An environmentally friendly option for industrial users may come from a surprising source: the struggling office market. Some developers are using the opportunity to bring more sustainable industrial development to Chicago via adaptive reuse of obsolete office buildings. For office properties sitting on large enough sites, a conversion to industrial use could help bring languishing properties to a new highest and best use while also helping to reduce carbon emissions.
The conversions of well-known office properties in the Chicago area include Atrium Corporate Center in Rolling Meadows and the massive 232-acre Allstate campus in Glenview. The developers of these projects, Brennan Investment Group and Dermody Properties, respectively, are planning to introduce significant green building practices into the projects.
Steady and stable
As we move into the second half of the year, we will be keeping a watchful eye on these developments along with the Chicago industrial market’s bellwether market statistics.

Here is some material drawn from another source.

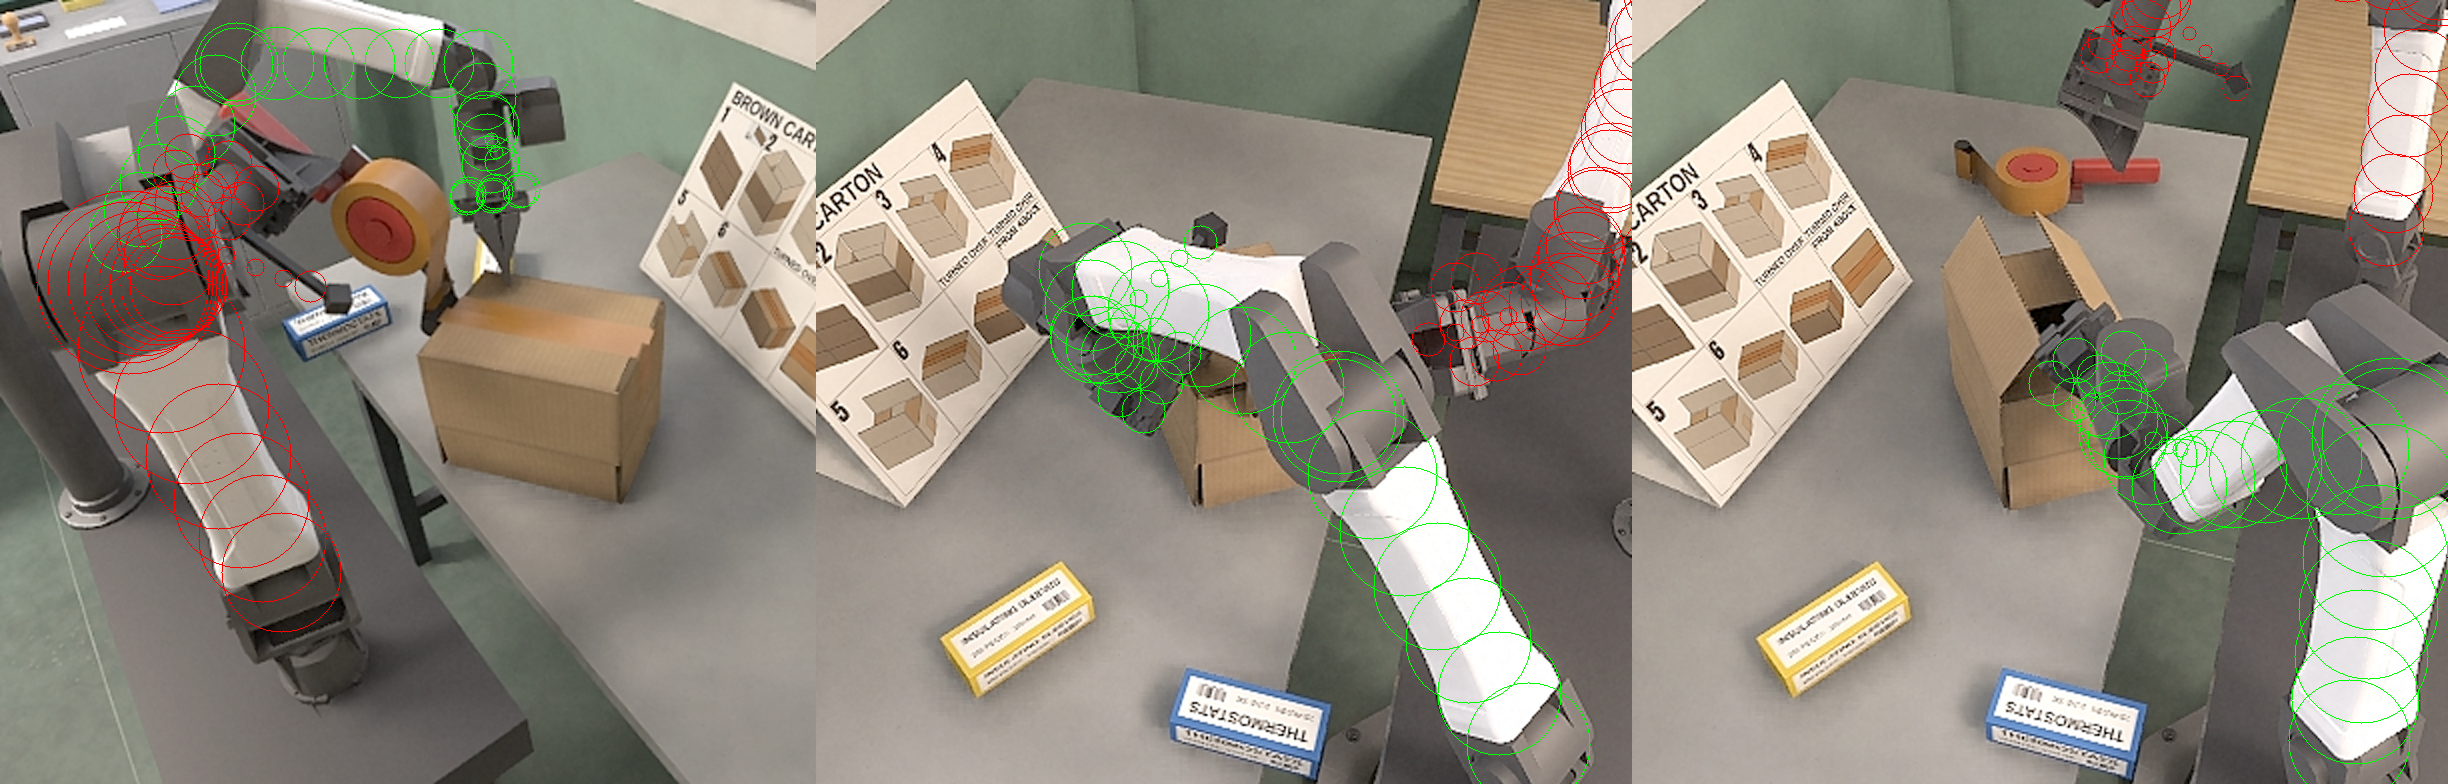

Rental rates and other market fundamentals will return to more historical norms after the whiplash-inducing changes of the past few years. Developers will be weighing carry costs versus subdividing to meet demand. The 77 speculative projects currently under construction will bring 23.6 million square feet of deliveries in the second half of the year and will result in an additional vacancy rate increase at that time.
While demand has slowed somewhat and the vacancy rate has ticked up, our diagnosis for Chicago is steady and stable.